Well done, Christopher. Nice study, by-the-way. Tolkien rocks. I was especially impressed the way he can change scenes completely on the next page or even the next paragraph. Much as you did in “Robbers”. The character, Gollum, really scared me. I am haunted by him to this day. I trust him about as far as I can throw him. Oh, that’s right, its fiction, thank goodness.
Gollum is awfully creepy, Sonny, that’s a fact. I reckon he is intended to be, representing as he does the twisted nature of greed. It’s as if he has a bottomless pit inside himself and nothing will fill it up except for the thing he obsessively wants to possess.
Like you, I especially like Tolkien’s ability to entrance us and take us along for the ride, wherever it goes. I also think he has a special talent for describing nature, landscapes, trees and flora. I love his ancient tree characters, the Ents, and their great leader, Treebeard.
In the ‘for what’s worth’ dept…While certain considerations make it settled history that “The Decline and Fall of the Roman Empire” recognized as “the greatest history ever written in any language AND the wittiest of all English Literature, I can only recommend that Chapters 15 and 16 are a must to understand why it was immediately banned when it was released in 1776. But for the easily attainable 2nd best or greatest history, I nominate “The Conquest of Mexico” by William Prescott. This was the first best seller of American writers and he was mostly blind when he began his writing career, writing in Boston at the end of the ‘Little Ice Age’, a combined feat which us modern writers cannot and do not want to match. Prescott wrote with the same parallel sentence structure used by Gibbon and the beauty of the writing is equal to the impossibility of the feat of Cortez. I have never found another book to compare in total effect, although his ‘Conquest of Peru’ is also great, as is Ferdinand and Isabelle, for writing, but not for epic spectacle. Other great epic histories are “Peter the Great” by Robert Massey and then “The Dream and the Tomb”, by Robert Payne. Payne, who wrote “Eyewitness to History”, was there at the Spanish Revolution, met Hitler, Mao and other ‘players’ and wrote biographies of Hitler, Stalin and Gandhi. Another truly great, great history is ”The Blue Nile” by Alan Morehead: the story is quite beyond compare and spans over a century of mystery and discovery. If you buy from Amazon, be sure to get a later date hardback which has many beautiful color plates and a beautiful dust cover, suitable for framing. Morehead also wrote “The White Nile” which is not as great a story but close. After a lifetime of history reading, these are my best suggestions for long reading periods during winter…for those with the time and luxury. Add wine, tea and a fireplace and you really got it going on…

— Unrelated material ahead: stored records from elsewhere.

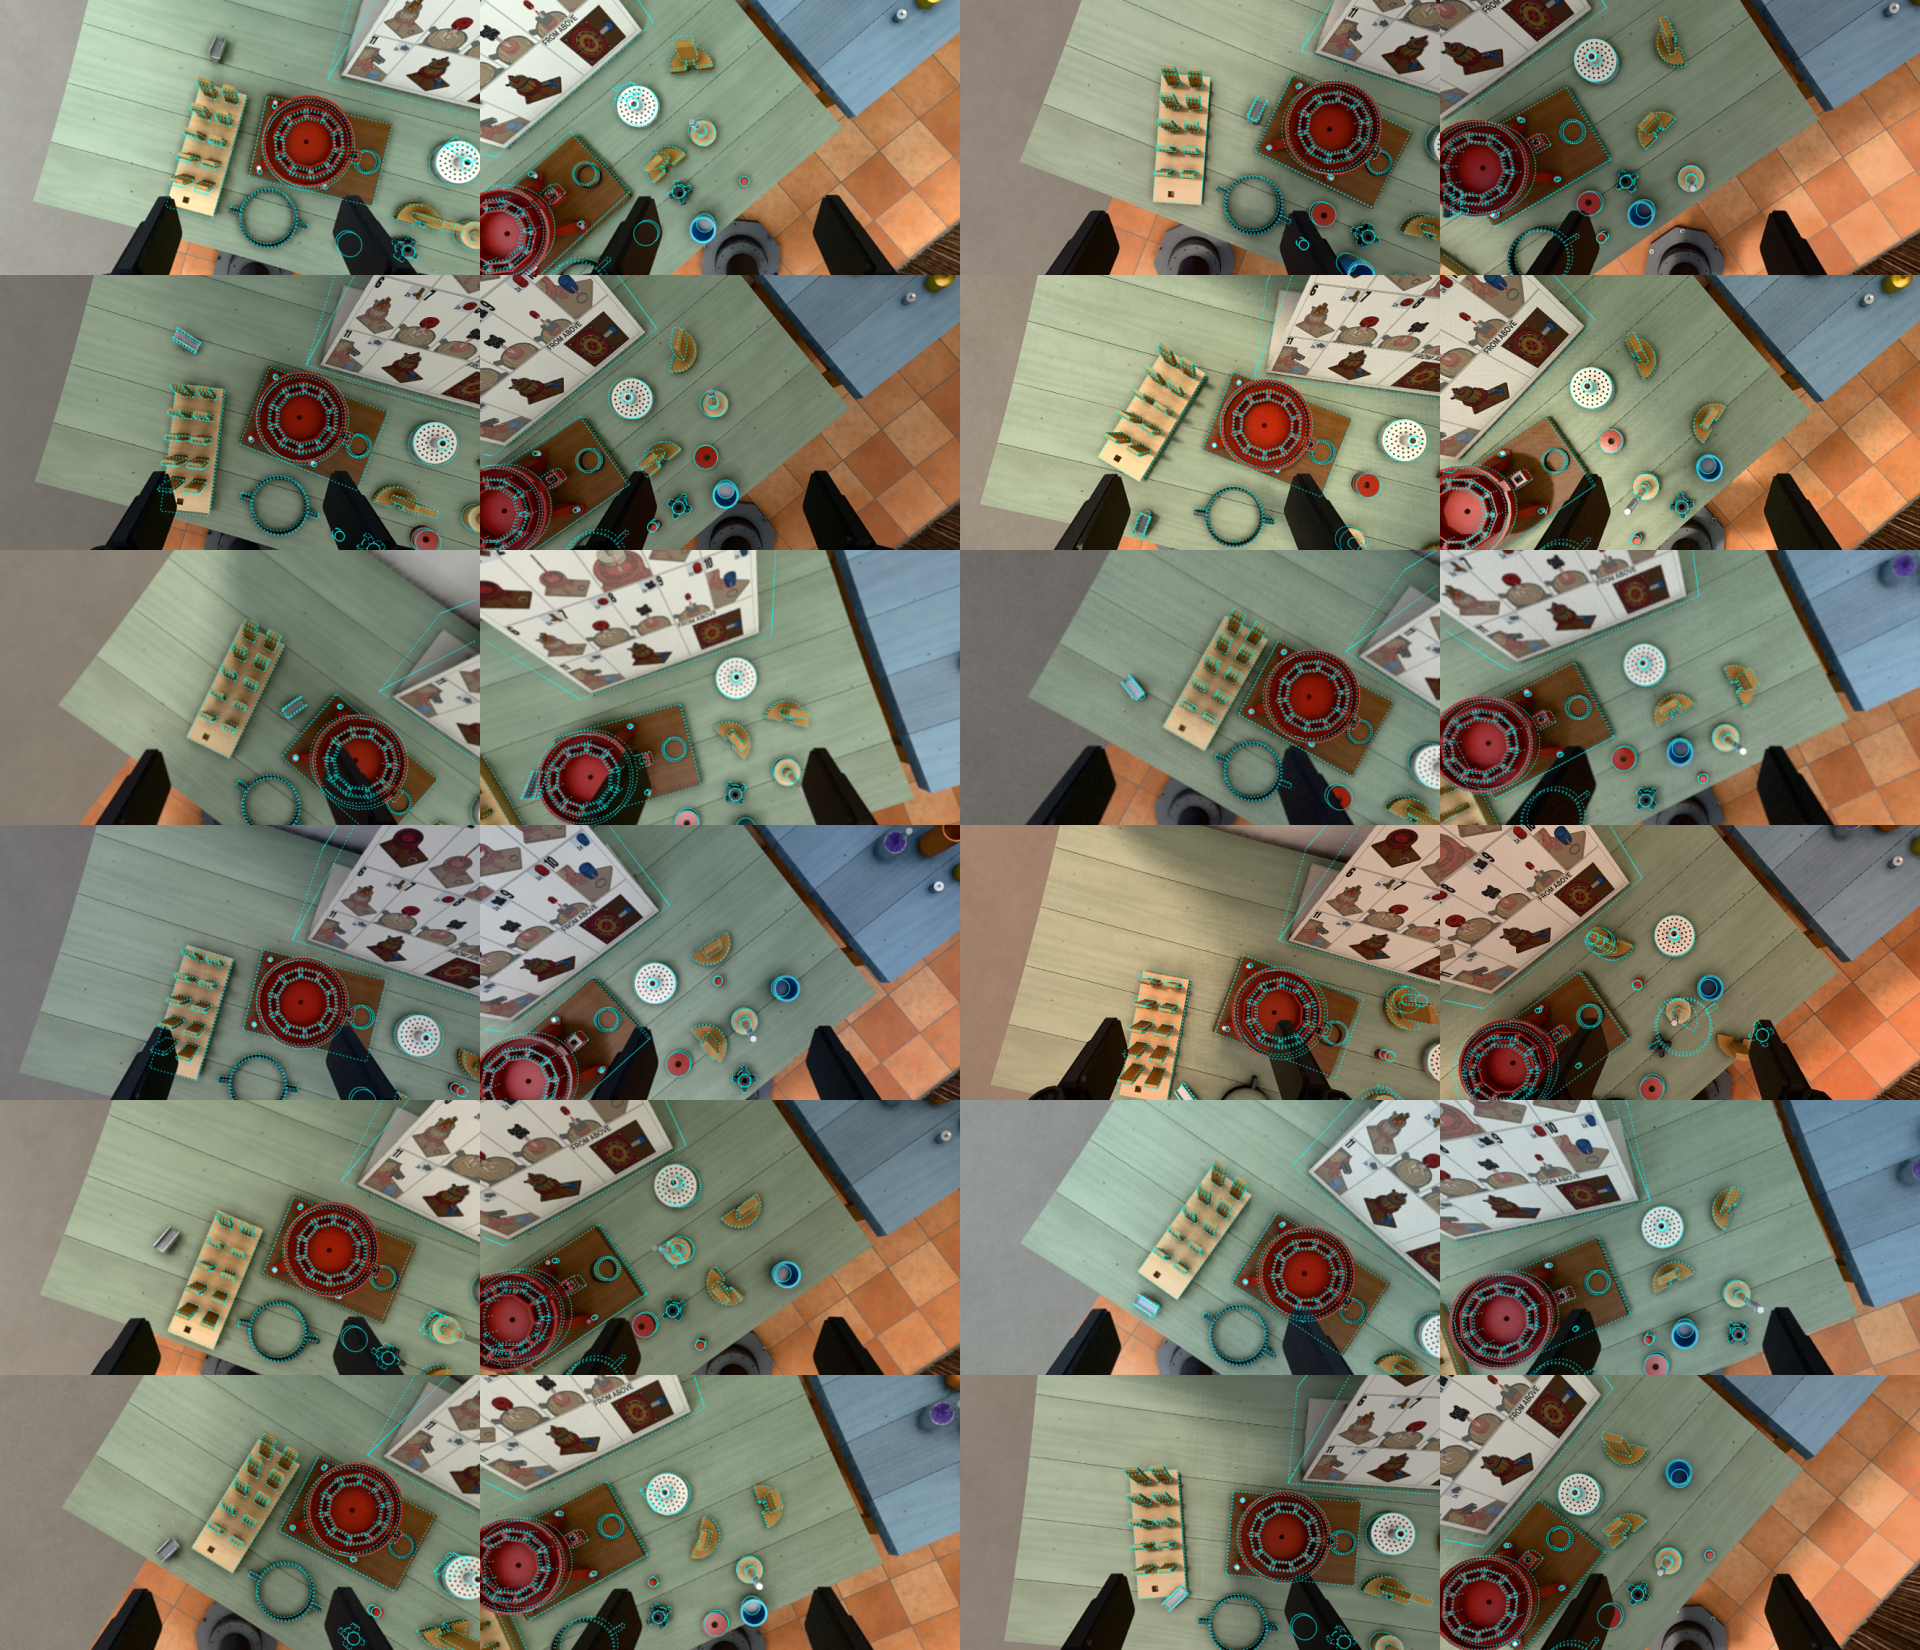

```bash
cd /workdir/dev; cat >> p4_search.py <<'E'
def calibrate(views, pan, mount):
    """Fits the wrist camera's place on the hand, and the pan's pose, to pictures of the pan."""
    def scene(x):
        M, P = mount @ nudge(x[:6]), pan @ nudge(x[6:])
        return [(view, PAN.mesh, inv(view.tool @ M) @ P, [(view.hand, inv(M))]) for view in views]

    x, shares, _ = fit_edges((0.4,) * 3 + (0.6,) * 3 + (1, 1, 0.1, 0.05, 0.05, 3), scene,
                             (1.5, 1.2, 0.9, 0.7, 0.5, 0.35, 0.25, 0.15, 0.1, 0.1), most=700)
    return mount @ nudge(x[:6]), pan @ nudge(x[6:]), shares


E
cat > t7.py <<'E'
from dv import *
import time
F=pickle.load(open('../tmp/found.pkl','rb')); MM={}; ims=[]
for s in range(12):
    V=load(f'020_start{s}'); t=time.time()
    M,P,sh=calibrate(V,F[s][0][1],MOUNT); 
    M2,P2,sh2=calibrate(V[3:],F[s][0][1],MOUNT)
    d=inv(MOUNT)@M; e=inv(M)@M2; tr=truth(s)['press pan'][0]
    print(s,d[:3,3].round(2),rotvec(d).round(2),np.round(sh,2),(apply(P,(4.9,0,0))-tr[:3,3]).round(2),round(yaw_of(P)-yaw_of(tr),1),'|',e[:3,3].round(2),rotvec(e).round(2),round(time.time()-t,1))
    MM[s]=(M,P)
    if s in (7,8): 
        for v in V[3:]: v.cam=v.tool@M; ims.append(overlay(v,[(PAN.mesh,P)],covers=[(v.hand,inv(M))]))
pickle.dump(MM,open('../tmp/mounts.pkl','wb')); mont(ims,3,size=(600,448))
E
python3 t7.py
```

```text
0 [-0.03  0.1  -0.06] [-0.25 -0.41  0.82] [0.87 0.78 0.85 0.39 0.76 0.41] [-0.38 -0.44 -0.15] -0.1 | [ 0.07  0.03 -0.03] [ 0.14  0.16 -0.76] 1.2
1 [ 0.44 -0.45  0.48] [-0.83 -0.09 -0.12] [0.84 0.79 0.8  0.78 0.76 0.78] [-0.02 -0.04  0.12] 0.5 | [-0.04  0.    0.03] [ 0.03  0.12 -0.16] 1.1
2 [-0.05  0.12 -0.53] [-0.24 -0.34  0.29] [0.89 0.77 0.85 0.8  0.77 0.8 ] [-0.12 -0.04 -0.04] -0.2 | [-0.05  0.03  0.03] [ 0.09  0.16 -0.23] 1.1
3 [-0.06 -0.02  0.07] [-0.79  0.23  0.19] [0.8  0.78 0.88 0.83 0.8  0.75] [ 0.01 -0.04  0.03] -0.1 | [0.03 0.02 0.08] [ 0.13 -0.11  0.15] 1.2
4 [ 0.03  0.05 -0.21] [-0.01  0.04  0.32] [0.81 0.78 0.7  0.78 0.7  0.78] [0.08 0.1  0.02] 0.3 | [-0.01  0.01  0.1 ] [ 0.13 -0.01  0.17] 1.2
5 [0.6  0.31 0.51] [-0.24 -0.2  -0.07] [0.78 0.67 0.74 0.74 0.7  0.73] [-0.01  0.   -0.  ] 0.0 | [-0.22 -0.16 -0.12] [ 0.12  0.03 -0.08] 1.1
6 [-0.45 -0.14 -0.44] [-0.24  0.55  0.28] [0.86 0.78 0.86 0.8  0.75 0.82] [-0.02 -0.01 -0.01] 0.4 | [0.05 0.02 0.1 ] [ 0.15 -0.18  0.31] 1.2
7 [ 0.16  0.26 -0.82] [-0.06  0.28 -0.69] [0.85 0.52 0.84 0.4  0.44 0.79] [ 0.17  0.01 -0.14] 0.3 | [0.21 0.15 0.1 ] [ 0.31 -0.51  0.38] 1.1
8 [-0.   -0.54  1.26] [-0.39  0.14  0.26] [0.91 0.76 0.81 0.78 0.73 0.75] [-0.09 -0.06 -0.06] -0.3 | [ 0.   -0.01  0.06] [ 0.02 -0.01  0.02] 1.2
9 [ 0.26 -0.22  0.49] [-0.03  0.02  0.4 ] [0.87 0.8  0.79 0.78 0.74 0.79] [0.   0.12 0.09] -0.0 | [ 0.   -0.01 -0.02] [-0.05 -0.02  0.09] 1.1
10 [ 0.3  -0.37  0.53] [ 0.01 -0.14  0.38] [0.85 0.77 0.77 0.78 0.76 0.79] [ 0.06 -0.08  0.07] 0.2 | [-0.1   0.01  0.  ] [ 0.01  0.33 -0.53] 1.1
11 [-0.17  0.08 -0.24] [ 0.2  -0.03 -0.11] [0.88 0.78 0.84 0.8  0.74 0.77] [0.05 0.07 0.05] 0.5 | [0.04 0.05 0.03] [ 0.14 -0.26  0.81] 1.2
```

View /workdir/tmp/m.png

I’ve read some of those but not all. More for the “to read” list. Thanks, Gary.
Christopher, found you while looking at Edinas work on FB. Thought I’d say hi to you, if you guys remember me, we met in San Miguel a few years ago.
I just saw The Hobbit. I know some were let down after waiting so long for it. I liked it, largely the enhanced 3D effects helped.
It did inspire me to reread the trilogy too,
Officially semi-retired I can’t wait to see more of Europe. Prague will have to be on that path
Salud. Patty
Hey, Patricia. Very nice to hear from you, glad you enjoyed the trilogy. Congrats on semi-retirement and your plans to travel. Yes, Prague would be a fine destination to put on your itinerary. Lovely place to sight-see. May-June and September-October are perhaps the best times; best weather and fewer tourists.